The National Food Authority is mired in debt and had to use the funds set aside for the purchase of palay last year and the first half of 2018 to pay some of its maturing obligations, Administrator Jason Aquino told congressmen Monday.
Aquino made the revelation when members of the House committee on appropriations asked him why he was using the agency’s billions of pesos intended for the purchase of rice or palay from farmers in 2017 and this year.
“I want to clarify that since 2008, we have acquired huge obligations. The NFA is living on debts,” he told the committee chaired by Davao City Rep. Karlo Nograles.
“The rice subsidy then, and even now, is not really enough both for the procurement of rice and importation. So we advance the funds, and we pay for it later when the subsidy is released,” Aquino said.
NFA officials led by Aquino, along with members of the NFA Council, attended budget deliberations Monday, under fire over recent rice price spikes caused by the shortage of cheap NFA rice in the market.

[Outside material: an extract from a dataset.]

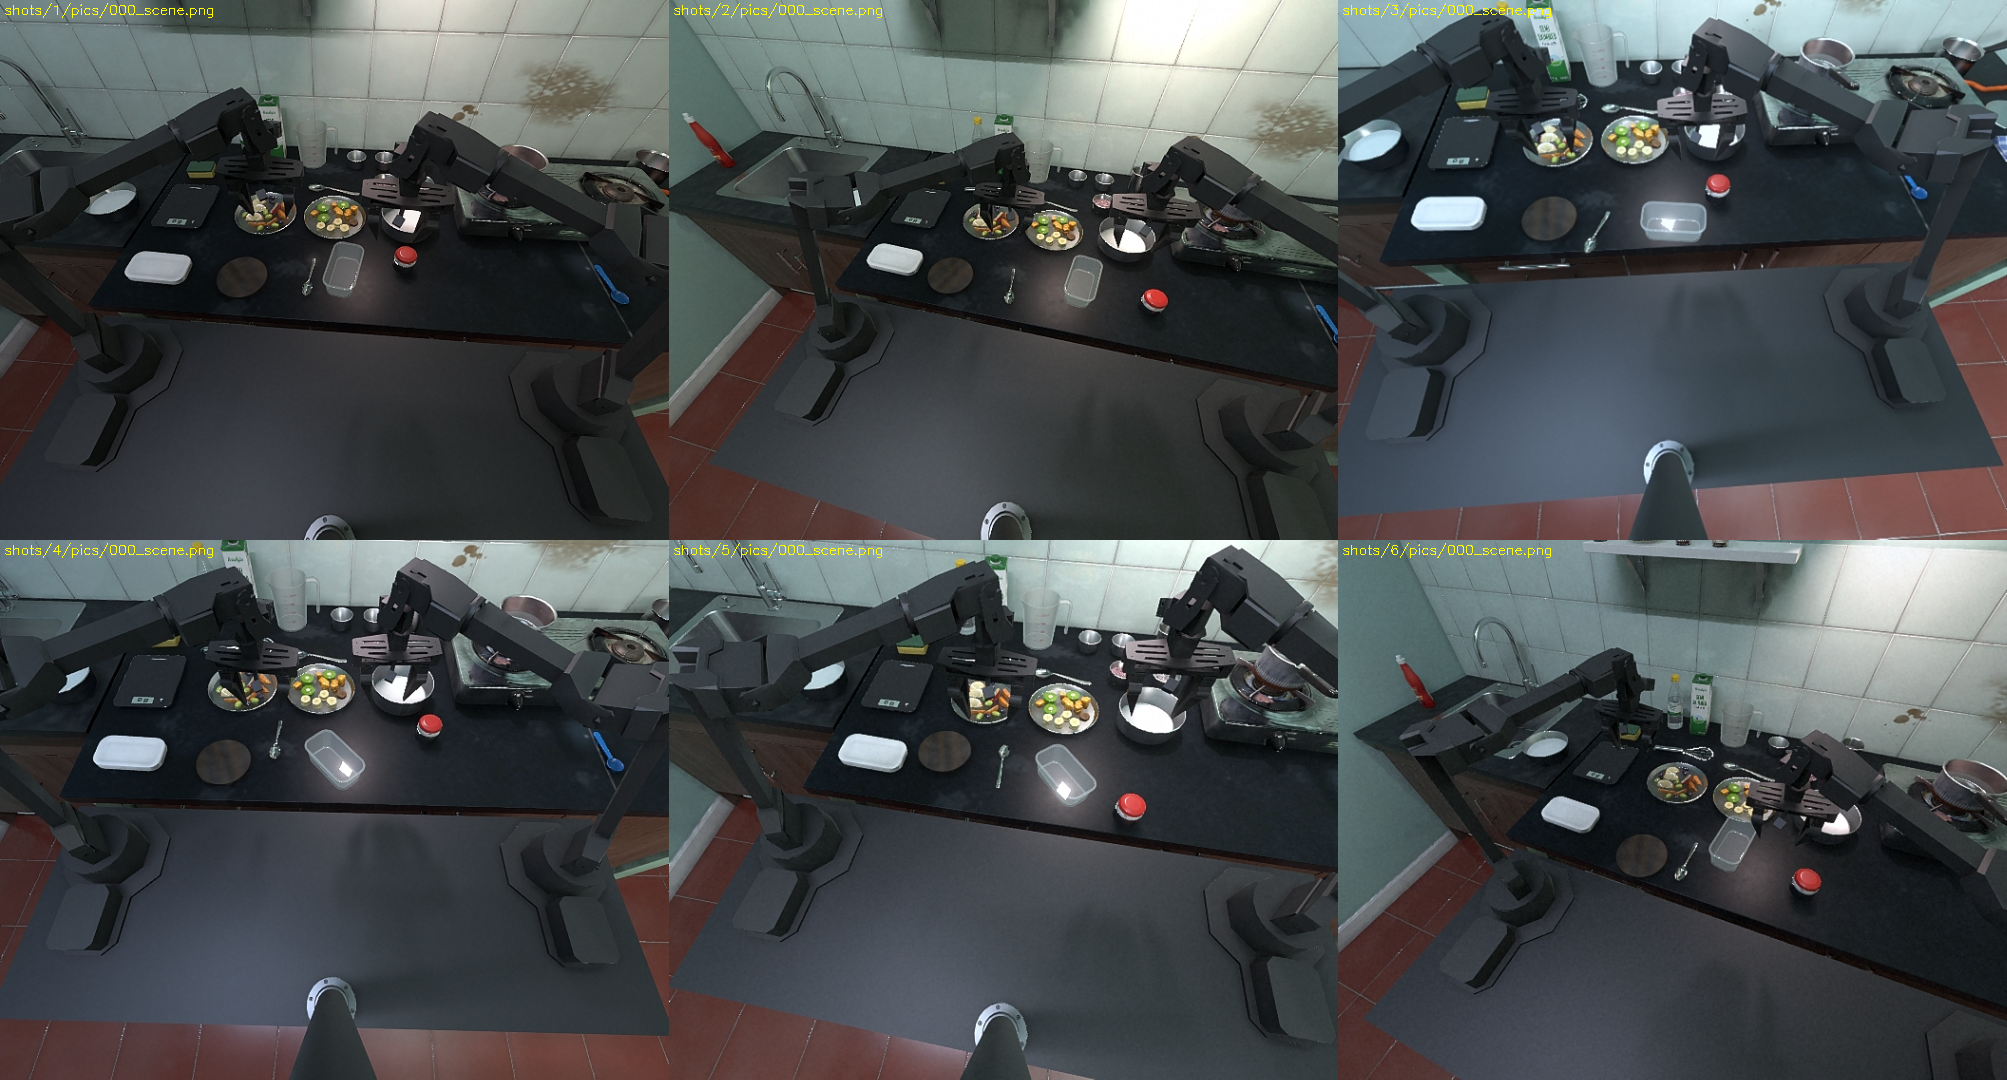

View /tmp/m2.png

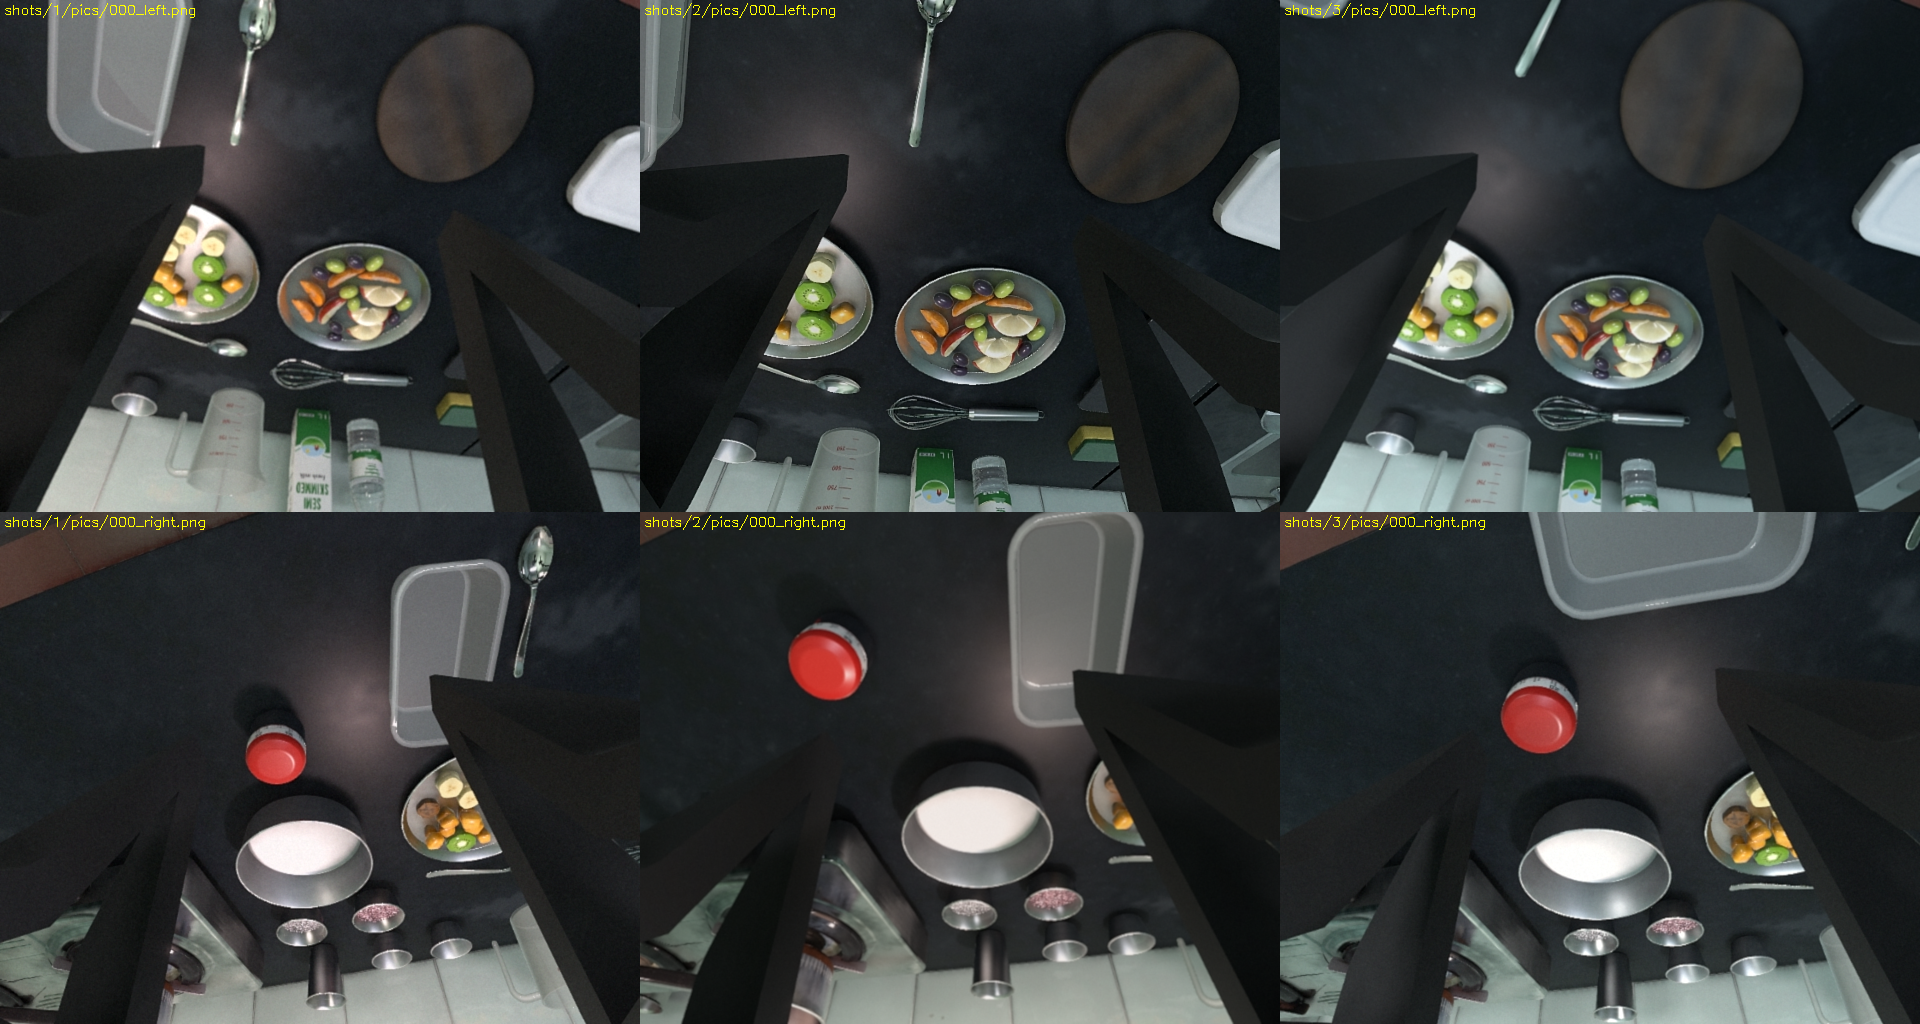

Nograles demanded an explanation on NFA’s diversion of the funds provided to the agency under the General Appropriations Act.
“The budget passes through us. We’re the ones who approve the budget every year. When we approve the budget, we approve it line by line, item by item, purpose by purpose,” Nograles said at start of the hearing.
Pointing to a report by the Commission on Audit, Nograles said NFA used P2.09 billion out of its P5.1-billion Price and Supply Stabilization of Rice Fund to pay the principal and interest on loans it obtained from the Land Bank of the Philippines worth P1.046 billion and the Development Bank of the Philippines worth P1.044 billion.
Because of this, the NFA–which is under the Department of Agriculture–missed its 2017 palay procurement target by 124,969 metric tons and was only able to purchase 28,514 MT.
For 2018, the NFA reportedly diverted P5 billion from its P7-billion Buffer Stocking Program Fund to pay its existing debts to the LBP and DBP.
Aquino bared during the hearing that the actual diverted figure this year was P6.12 billion and not P5 billion.
Nograles expressed concerns that this bad habit could get picked up by other departments.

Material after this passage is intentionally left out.